Imposter syndrome is extremely common and very unpleasant. Characterised by a highly critical internal voice, feelings of fraudulence and the inability to appreciate your own successes, imposter syndrome is often accompanied by low level stress and anxiety.
It’s entirely normal to feel an “imposter moment” when you step out of your comfort zone. But when it persists beyond this, “imposterism” can be really debilitating. It is often rooted in childhood events that led to you forming unhelpful subconscious beliefs that continue to pop up and hold you back.
Louise (not her real name) is a highly respected and over-achieving director. But she didn’t believe in herself. She thought she got the job only because of a lack of other decent candidates, and she constantly felt out of her depth and anxious. She would work hard on strategy and direction but when it came to communicating her ideas she would clam up and often delegate that task to others.
When I work with clients on overcoming imposter syndrome, my aim is to help them uncover the root cause of their identity-level belief that they aren’t good enough or that their success isn’t real. Because it’s from the sense of our own identity that everything else flows – our beliefs, our capabilities, our performance and how we feel. And it’s surprisingly easy to make that identity level shift when you work with the subconscious.
So with Louise, we quickly uncovered the underlying cause of her fraudulent feelings. When she was at secondary school, she was badly bullied over a number of years. Louise’s experience therefore of being the centre of attention, at an impressionable age, was very negative: humiliating, demeaning, painful. So her subconscious mind, whose role it is to protect us, decided it was not safe for her to be the centre of attention. There was a belief, at a deep level, that when all eyes are on her, it’s a painful, nasty experience – something to be avoided at all costs. So no wonder, years later, something within her was holding her back from stepping into the limelight at work.
And there was something else going on too: as a young child, Louise had on occasion exaggerated her successes. When she’d come 6th in a race, she told her parents she came 2nd. When she’d come in the top 10 in the year, she made out it was top 5. So when she was getting praised for these achievements, she knew it wasn’t real and she felt a fake.

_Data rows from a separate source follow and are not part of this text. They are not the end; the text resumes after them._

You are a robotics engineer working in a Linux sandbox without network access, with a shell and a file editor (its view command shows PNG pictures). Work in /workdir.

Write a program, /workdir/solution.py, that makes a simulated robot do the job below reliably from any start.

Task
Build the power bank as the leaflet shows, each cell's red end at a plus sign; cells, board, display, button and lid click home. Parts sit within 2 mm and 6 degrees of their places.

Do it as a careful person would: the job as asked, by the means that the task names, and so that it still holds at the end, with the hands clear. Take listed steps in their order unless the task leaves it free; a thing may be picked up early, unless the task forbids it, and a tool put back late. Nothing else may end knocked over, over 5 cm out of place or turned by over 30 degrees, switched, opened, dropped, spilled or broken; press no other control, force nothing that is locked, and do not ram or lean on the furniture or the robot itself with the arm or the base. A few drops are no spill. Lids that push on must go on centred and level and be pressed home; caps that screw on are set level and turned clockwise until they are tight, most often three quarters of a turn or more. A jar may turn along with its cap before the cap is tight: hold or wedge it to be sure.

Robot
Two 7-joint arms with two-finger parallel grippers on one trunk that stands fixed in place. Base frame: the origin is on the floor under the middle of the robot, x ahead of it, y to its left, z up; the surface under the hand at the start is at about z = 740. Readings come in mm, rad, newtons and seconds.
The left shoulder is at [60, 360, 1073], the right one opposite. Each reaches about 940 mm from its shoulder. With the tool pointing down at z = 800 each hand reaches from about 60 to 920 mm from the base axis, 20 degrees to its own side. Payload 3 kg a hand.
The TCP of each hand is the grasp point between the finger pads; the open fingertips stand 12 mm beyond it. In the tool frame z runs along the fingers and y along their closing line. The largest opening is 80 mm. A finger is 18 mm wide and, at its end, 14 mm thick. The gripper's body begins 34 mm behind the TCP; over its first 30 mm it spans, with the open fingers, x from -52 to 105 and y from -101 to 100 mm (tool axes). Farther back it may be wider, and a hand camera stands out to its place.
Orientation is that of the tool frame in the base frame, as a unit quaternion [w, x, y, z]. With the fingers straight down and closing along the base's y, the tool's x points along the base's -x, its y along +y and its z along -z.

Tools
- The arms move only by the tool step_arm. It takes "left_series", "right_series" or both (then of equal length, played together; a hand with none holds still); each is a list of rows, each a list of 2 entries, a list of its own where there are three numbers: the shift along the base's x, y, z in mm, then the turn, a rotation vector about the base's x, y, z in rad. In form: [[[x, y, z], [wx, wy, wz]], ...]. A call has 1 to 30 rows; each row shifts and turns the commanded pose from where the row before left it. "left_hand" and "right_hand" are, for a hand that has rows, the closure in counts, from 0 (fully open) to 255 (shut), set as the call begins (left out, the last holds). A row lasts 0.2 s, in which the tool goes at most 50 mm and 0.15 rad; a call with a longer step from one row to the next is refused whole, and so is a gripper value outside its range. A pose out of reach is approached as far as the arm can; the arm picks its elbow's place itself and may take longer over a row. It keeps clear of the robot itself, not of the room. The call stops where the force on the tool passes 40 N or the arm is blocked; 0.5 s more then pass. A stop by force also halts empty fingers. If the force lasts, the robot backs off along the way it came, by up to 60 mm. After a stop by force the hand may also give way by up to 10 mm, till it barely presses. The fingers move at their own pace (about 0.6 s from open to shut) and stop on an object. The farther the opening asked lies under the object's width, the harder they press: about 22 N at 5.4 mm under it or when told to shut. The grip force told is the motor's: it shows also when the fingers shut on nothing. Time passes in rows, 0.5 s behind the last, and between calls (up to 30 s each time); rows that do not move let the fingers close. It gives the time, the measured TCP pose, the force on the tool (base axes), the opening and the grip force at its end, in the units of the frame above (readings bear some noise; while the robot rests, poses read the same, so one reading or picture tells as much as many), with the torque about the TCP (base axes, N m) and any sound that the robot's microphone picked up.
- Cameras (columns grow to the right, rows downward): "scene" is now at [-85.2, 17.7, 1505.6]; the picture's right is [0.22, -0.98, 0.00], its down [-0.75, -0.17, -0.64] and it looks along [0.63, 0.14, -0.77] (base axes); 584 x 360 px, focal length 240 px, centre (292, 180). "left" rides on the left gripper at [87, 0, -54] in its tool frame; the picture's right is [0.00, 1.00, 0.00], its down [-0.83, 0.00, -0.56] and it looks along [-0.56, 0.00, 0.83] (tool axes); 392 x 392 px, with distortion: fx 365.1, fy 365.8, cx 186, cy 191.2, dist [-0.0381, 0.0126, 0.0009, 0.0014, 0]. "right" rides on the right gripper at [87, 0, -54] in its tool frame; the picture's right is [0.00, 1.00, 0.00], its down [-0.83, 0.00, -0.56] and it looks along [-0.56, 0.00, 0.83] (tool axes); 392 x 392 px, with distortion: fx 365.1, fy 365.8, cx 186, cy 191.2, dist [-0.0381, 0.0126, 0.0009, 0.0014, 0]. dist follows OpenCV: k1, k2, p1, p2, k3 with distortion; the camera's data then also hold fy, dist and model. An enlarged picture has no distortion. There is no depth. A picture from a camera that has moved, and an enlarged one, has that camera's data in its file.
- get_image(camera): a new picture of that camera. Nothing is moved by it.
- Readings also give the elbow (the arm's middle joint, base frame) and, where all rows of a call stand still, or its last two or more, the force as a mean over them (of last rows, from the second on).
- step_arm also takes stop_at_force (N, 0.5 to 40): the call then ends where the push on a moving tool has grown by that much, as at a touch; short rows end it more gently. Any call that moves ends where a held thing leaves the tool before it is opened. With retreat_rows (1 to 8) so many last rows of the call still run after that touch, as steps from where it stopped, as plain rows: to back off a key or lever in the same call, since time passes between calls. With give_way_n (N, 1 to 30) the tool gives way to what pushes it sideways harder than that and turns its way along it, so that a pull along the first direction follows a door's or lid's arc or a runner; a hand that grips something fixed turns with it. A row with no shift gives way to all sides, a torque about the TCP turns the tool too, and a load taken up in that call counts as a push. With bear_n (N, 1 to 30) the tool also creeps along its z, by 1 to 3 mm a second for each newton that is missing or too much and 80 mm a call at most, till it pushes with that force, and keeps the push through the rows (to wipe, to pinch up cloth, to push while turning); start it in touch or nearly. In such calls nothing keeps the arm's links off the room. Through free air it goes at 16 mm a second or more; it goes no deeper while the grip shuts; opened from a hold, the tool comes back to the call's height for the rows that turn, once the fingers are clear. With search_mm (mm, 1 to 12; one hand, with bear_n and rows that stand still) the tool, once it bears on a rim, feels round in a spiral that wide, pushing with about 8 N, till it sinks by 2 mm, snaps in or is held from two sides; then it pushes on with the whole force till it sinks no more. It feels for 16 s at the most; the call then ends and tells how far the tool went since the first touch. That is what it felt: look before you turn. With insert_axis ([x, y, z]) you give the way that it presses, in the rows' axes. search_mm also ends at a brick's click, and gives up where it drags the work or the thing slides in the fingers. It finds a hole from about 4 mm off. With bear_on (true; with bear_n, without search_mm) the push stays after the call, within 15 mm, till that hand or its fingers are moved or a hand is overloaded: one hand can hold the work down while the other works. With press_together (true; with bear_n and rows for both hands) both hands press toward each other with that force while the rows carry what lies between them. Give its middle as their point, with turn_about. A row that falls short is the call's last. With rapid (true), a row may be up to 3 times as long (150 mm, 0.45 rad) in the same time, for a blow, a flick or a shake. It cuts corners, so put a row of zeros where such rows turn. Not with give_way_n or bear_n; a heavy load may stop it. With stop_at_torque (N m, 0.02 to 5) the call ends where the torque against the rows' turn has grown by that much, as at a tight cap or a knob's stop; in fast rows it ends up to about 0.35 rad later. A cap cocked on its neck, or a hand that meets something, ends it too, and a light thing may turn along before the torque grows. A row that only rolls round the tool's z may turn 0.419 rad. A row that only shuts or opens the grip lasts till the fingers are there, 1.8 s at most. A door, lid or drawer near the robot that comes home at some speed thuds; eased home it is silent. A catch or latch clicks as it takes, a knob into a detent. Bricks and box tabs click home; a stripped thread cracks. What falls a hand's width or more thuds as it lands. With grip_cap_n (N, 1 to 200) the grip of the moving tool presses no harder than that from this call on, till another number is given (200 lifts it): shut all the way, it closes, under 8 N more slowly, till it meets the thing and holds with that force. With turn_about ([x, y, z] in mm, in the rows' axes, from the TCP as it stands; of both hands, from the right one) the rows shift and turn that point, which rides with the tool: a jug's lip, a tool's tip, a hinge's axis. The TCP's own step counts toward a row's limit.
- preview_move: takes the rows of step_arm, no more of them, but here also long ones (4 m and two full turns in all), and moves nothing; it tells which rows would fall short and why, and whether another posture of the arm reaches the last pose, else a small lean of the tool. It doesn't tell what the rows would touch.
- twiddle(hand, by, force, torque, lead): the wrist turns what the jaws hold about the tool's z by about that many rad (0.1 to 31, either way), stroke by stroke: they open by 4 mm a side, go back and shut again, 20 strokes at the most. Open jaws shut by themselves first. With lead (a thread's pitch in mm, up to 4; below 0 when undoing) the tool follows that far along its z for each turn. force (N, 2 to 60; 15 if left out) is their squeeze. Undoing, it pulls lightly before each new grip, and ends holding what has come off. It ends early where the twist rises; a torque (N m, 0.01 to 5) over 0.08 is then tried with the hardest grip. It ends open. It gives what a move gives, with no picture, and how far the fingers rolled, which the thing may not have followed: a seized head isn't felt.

And this too became an embedded pattern: she found it impossible to accept praise as an adult, even when that praise was entirely deserved. And getting positive feedback made her feel even more of a fraud.
Once we uncover what’s going on at the subconscious level, I use various techniques to help my clients clear away those blockers and line up more resourceful states and responses. And in Louise’s case, in the week after the session, she told me she did an all-staff presentation without any hesitation and was starting to feel really good about her role as a director. Once you make the right shift at the subconscious level, and upgrade your sense of identity, everything else falls into place.